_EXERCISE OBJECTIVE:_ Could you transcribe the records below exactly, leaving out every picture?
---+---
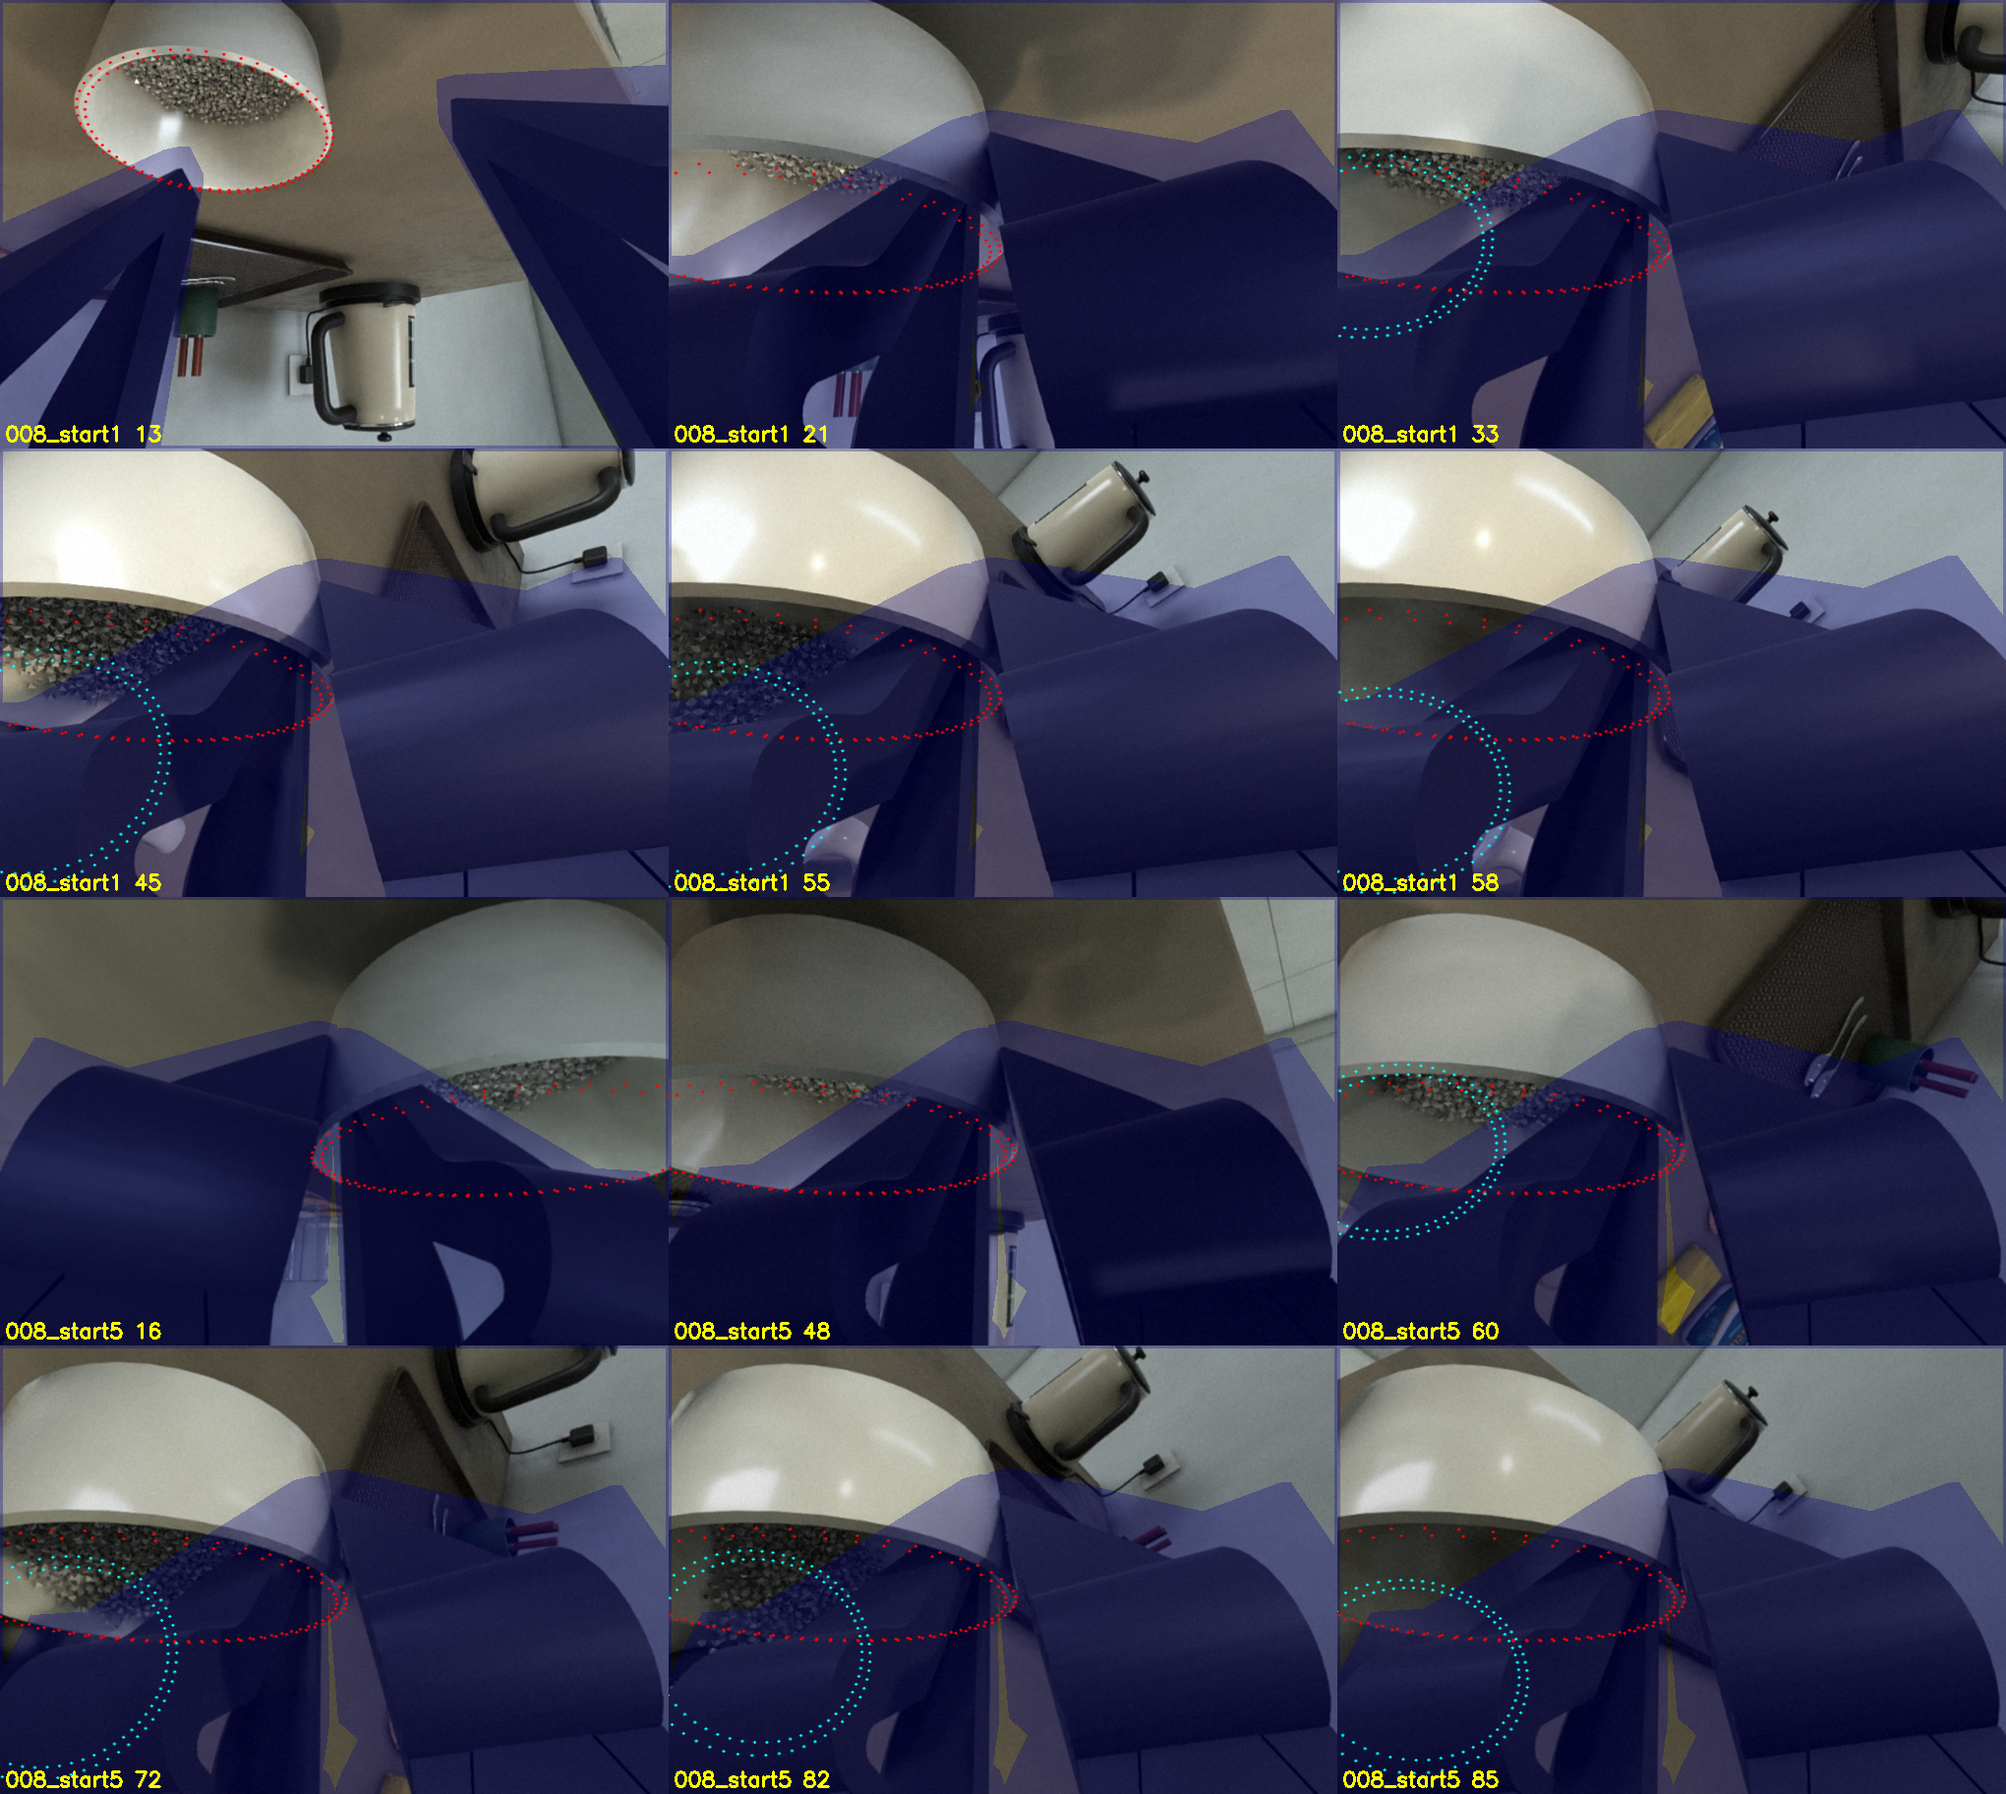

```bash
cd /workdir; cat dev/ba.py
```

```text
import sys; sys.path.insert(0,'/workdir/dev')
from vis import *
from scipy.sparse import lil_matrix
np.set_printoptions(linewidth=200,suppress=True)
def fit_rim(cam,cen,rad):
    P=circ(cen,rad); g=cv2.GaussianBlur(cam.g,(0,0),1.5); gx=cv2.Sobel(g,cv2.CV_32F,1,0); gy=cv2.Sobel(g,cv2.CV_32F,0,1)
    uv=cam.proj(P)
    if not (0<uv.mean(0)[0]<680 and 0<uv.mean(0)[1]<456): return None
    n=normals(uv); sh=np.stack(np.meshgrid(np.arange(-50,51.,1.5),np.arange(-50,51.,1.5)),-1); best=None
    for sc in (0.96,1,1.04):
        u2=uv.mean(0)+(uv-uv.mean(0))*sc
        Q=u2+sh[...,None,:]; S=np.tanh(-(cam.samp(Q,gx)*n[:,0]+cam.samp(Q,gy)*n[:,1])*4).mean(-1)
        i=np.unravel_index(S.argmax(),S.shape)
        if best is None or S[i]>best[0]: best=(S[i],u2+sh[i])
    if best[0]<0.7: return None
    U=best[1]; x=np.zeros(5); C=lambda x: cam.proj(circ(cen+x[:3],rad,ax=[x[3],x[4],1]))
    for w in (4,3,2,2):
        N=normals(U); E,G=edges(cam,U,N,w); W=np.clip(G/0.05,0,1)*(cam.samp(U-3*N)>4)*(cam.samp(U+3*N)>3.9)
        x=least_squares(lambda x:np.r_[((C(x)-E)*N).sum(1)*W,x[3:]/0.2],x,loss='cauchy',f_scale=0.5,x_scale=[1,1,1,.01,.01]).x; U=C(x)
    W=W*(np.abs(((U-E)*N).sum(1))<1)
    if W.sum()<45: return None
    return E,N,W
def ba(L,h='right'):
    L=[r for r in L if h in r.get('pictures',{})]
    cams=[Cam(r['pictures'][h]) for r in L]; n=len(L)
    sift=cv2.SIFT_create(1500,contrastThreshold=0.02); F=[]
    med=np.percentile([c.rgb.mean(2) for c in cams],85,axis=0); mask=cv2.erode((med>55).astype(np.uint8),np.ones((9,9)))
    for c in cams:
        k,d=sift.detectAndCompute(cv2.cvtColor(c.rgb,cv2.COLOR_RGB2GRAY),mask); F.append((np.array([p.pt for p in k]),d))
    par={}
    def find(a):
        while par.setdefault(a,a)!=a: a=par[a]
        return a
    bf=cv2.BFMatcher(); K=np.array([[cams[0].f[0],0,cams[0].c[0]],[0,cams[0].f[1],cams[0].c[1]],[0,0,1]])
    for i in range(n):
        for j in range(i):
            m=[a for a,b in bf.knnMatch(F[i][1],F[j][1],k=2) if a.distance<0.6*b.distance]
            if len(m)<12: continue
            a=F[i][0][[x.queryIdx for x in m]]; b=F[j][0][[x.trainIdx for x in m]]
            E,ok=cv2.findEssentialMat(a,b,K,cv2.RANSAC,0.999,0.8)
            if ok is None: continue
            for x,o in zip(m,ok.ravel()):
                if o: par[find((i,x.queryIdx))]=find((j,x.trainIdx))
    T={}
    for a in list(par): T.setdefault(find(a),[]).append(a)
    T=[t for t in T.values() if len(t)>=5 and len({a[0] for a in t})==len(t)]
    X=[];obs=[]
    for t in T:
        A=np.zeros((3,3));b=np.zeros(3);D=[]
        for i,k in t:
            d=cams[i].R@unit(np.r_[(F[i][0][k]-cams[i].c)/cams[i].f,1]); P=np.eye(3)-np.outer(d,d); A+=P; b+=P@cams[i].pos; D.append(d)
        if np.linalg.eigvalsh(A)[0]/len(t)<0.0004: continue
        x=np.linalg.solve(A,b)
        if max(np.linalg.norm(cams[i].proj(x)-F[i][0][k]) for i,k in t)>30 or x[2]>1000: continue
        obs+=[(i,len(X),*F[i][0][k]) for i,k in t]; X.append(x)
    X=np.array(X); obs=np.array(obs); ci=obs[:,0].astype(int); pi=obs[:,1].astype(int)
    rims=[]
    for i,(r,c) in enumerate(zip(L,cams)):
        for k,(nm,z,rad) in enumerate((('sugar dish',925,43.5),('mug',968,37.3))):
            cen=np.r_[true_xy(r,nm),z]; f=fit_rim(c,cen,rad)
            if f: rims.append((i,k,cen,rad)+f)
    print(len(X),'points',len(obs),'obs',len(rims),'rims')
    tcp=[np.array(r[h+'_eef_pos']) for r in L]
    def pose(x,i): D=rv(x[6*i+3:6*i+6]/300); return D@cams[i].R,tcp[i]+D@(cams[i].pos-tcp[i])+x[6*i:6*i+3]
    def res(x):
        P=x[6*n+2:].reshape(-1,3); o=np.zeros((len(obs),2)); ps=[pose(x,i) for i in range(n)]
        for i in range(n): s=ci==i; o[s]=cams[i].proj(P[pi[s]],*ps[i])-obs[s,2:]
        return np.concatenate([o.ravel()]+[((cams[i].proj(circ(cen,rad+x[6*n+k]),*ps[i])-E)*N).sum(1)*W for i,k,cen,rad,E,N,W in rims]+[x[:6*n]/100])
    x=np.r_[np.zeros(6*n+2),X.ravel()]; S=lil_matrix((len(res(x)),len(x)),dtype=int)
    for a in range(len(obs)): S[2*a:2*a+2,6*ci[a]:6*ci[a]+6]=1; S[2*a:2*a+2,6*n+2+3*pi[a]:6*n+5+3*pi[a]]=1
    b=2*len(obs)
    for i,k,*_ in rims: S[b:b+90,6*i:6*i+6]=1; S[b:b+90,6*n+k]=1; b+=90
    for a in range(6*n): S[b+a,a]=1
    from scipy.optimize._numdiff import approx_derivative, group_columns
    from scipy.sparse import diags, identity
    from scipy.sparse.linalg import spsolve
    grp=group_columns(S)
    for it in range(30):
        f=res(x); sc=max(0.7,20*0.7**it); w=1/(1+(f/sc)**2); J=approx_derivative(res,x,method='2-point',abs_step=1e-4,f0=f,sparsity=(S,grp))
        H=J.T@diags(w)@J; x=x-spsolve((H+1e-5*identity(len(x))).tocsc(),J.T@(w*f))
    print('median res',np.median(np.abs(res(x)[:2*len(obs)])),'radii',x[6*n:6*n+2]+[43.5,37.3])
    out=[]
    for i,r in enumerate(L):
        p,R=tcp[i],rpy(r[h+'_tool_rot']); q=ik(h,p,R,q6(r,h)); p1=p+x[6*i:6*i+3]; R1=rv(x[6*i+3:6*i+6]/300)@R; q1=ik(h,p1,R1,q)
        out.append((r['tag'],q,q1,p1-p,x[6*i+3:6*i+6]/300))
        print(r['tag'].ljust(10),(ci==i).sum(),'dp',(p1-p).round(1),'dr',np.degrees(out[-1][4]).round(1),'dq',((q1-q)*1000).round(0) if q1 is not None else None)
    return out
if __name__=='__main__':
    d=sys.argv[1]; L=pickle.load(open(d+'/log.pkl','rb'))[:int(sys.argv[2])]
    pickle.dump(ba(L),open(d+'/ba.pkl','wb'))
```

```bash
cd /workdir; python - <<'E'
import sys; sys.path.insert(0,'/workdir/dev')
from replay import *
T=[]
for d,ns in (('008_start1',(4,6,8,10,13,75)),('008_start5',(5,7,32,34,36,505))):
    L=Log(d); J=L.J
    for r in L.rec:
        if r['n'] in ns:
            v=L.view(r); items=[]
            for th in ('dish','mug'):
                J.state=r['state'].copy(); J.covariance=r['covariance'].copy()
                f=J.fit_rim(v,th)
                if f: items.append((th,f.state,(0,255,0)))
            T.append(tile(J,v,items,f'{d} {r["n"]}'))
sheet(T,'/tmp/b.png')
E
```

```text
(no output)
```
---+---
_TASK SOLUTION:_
```bash
cd /workdir; cat dev/ba.py
```

```text
import sys; sys.path.insert(0,'/workdir/dev')
from vis import *
from scipy.sparse import lil_matrix
np.set_printoptions(linewidth=200,suppress=True)
def fit_rim(cam,cen,rad):
    P=circ(cen,rad); g=cv2.GaussianBlur(cam.g,(0,0),1.5); gx=cv2.Sobel(g,cv2.CV_32F,1,0); gy=cv2.Sobel(g,cv2.CV_32F,0,1)
    uv=cam.proj(P)
    if not (0<uv.mean(0)[0]<680 and 0<uv.mean(0)[1]<456): return None
    n=normals(uv); sh=np.stack(np.meshgrid(np.arange(-50,51.,1.5),np.arange(-50,51.,1.5)),-1); best=None
    for sc in (0.96,1,1.04):
        u2=uv.mean(0)+(uv-uv.mean(0))*sc
        Q=u2+sh[...,None,:]; S=np.tanh(-(cam.samp(Q,gx)*n[:,0]+cam.samp(Q,gy)*n[:,1])*4).mean(-1)
        i=np.unravel_index(S.argmax(),S.shape)
        if best is None or S[i]>best[0]: best=(S[i],u2+sh[i])
    if best[0]<0.7: return None
    U=best[1]; x=np.zeros(5); C=lambda x: cam.proj(circ(cen+x[:3],rad,ax=[x[3],x[4],1]))
    for w in (4,3,2,2):
        N=normals(U); E,G=edges(cam,U,N,w); W=np.clip(G/0.05,0,1)*(cam.samp(U-3*N)>4)*(cam.samp(U+3*N)>3.9)
        x=least_squares(lambda x:np.r_[((C(x)-E)*N).sum(1)*W,x[3:]/0.2],x,loss='cauchy',f_scale=0.5,x_scale=[1,1,1,.01,.01]).x; U=C(x)
    W=W*(np.abs(((U-E)*N).sum(1))<1)
    if W.sum()<45: return None
    return E,N,W
def ba(L,h='right'):
    L=[r for r in L if h in r.get('pictures',{})]
    cams=[Cam(r['pictures'][h]) for r in L]; n=len(L)
    sift=cv2.SIFT_create(1500,contrastThreshold=0.02); F=[]
    med=np.percentile([c.rgb.mean(2) for c in cams],85,axis=0); mask=cv2.erode((med>55).astype(np.uint8),np.ones((9,9)))
    for c in cams:
        k,d=sift.detectAndCompute(cv2.cvtColor(c.rgb,cv2.COLOR_RGB2GRAY),mask); F.append((np.array([p.pt for p in k]),d))
    par={}
    def find(a):
        while par.setdefault(a,a)!=a: a=par[a]
        return a
    bf=cv2.BFMatcher(); K=np.array([[cams[0].f[0],0,cams[0].c[0]],[0,cams[0].f[1],cams[0].c[1]],[0,0,1]])
    for i in range(n):
        for j in range(i):
            m=[a for a,b in bf.knnMatch(F[i][1],F[j][1],k=2) if a.distance<0.6*b.distance]
            if len(m)<12: continue
            a=F[i][0][[x.queryIdx for x in m]]; b=F[j][0][[x.trainIdx for x in m]]
            E,ok=cv2.findEssentialMat(a,b,K,cv2.RANSAC,0.999,0.8)
            if ok is None: continue
            for x,o in zip(m,ok.ravel()):
                if o: par[find((i,x.queryIdx))]=find((j,x.trainIdx))
    T={}
    for a in list(par): T.setdefault(find(a),[]).append(a)
    T=[t for t in T.values() if len(t)>=5 and len({a[0] for a in t})==len(t)]
    X=[];obs=[]
    for t in T:
        A=np.zeros((3,3));b=np.zeros(3);D=[]
        for i,k in t:
            d=cams[i].R@unit(np.r_[(F[i][0][k]-cams[i].c)/cams[i].f,1]); P=np.eye(3)-np.outer(d,d); A+=P; b+=P@cams[i].pos; D.append(d)
        if np.linalg.eigvalsh(A)[0]/len(t)<0.0004: continue
        x=np.linalg.solve(A,b)
        if max(np.linalg.norm(cams[i].proj(x)-F[i][0][k]) for i,k in t)>30 or x[2]>1000: continue
        obs+=[(i,len(X),*F[i][0][k]) for i,k in t]; X.append(x)
    X=np.array(X); obs=np.array(obs); ci=obs[:,0].astype(int); pi=obs[:,1].astype(int)
    rims=[]
    for i,(r,c) in enumerate(zip(L,cams)):
        for k,(nm,z,rad) in enumerate((('sugar dish',925,43.5),('mug',968,37.3))):
            cen=np.r_[true_xy(r,nm),z]; f=fit_rim(c,cen,rad)
            if f: rims.append((i,k,cen,rad)+f)
    print(len(X),'points',len(obs),'obs',len(rims),'rims')
    tcp=[np.array(r[h+'_eef_pos']) for r in L]
    def pose(x,i): D=rv(x[6*i+3:6*i+6]/300); return D@cams[i].R,tcp[i]+D@(cams[i].pos-tcp[i])+x[6*i:6*i+3]
    def res(x):
        P=x[6*n+2:].reshape(-1,3); o=np.zeros((len(obs),2)); ps=[pose(x,i) for i in range(n)]
        for i in range(n): s=ci==i; o[s]=cams[i].proj(P[pi[s]],*ps[i])-obs[s,2:]
        return np.concatenate([o.ravel()]+[((cams[i].proj(circ(cen,rad+x[6*n+k]),*ps[i])-E)*N).sum(1)*W for i,k,cen,rad,E,N,W in rims]+[x[:6*n]/100])
    x=np.r_[np.zeros(6*n+2),X.ravel()]; S=lil_matrix((len(res(x)),len(x)),dtype=int)
    for a in range(len(obs)): S[2*a:2*a+2,6*ci[a]:6*ci[a]+6]=1; S[2*a:2*a+2,6*n+2+3*pi[a]:6*n+5+3*pi[a]]=1
    b=2*len(obs)
    for i,k,*_ in rims: S[b:b+90,6*i:6*i+6]=1; S[b:b+90,6*n+k]=1; b+=90
    for a in range(6*n): S[b+a,a]=1
    from scipy.optimize._numdiff import approx_derivative, group_columns
    from scipy.sparse import diags, identity
    from scipy.sparse.linalg import spsolve
    grp=group_columns(S)
    for it in range(30):
        f=res(x); sc=max(0.7,20*0.7**it); w=1/(1+(f/sc)**2); J=approx_derivative(res,x,method='2-point',abs_step=1e-4,f0=f,sparsity=(S,grp))
        H=J.T@diags(w)@J; x=x-spsolve((H+1e-5*identity(len(x))).tocsc(),J.T@(w*f))
    print('median res',np.median(np.abs(res(x)[:2*len(obs)])),'radii',x[6*n:6*n+2]+[43.5,37.3])
    out=[]
    for i,r in enumerate(L):
        p,R=tcp[i],rpy(r[h+'_tool_rot']); q=ik(h,p,R,q6(r,h)); p1=p+x[6*i:6*i+3]; R1=rv(x[6*i+3:6*i+6]/300)@R; q1=ik(h,p1,R1,q)
        out.append((r['tag'],q,q1,p1-p,x[6*i+3:6*i+6]/300))
        print(r['tag'].ljust(10),(ci==i).sum(),'dp',(p1-p).round(1),'dr',np.degrees(out[-1][4]).round(1),'dq',((q1-q)*1000).round(0) if q1 is not None else None)
    return out
if __name__=='__main__':
    d=sys.argv[1]; L=pickle.load(open(d+'/log.pkl','rb'))[:int(sys.argv[2])]
    pickle.dump(ba(L),open(d+'/ba.pkl','wb'))
```

```bash
cd /workdir; python - <<'E'
import sys; sys.path.insert(0,'/workdir/dev')
from replay import *
T=[]
for d,ns in (('008_start1',(4,6,8,10,13,75)),('008_start5',(5,7,32,34,36,505))):
    L=Log(d); J=L.J
    for r in L.rec:
        if r['n'] in ns:
            v=L.view(r); items=[]
            for th in ('dish','mug'):
                J.state=r['state'].copy(); J.covariance=r['covariance'].copy()
                f=J.fit_rim(v,th)
                if f: items.append((th,f.state,(0,255,0)))
            T.append(tile(J,v,items,f'{d} {r["n"]}'))
sheet(T,'/tmp/b.png')
E
```

```text
(no output)
```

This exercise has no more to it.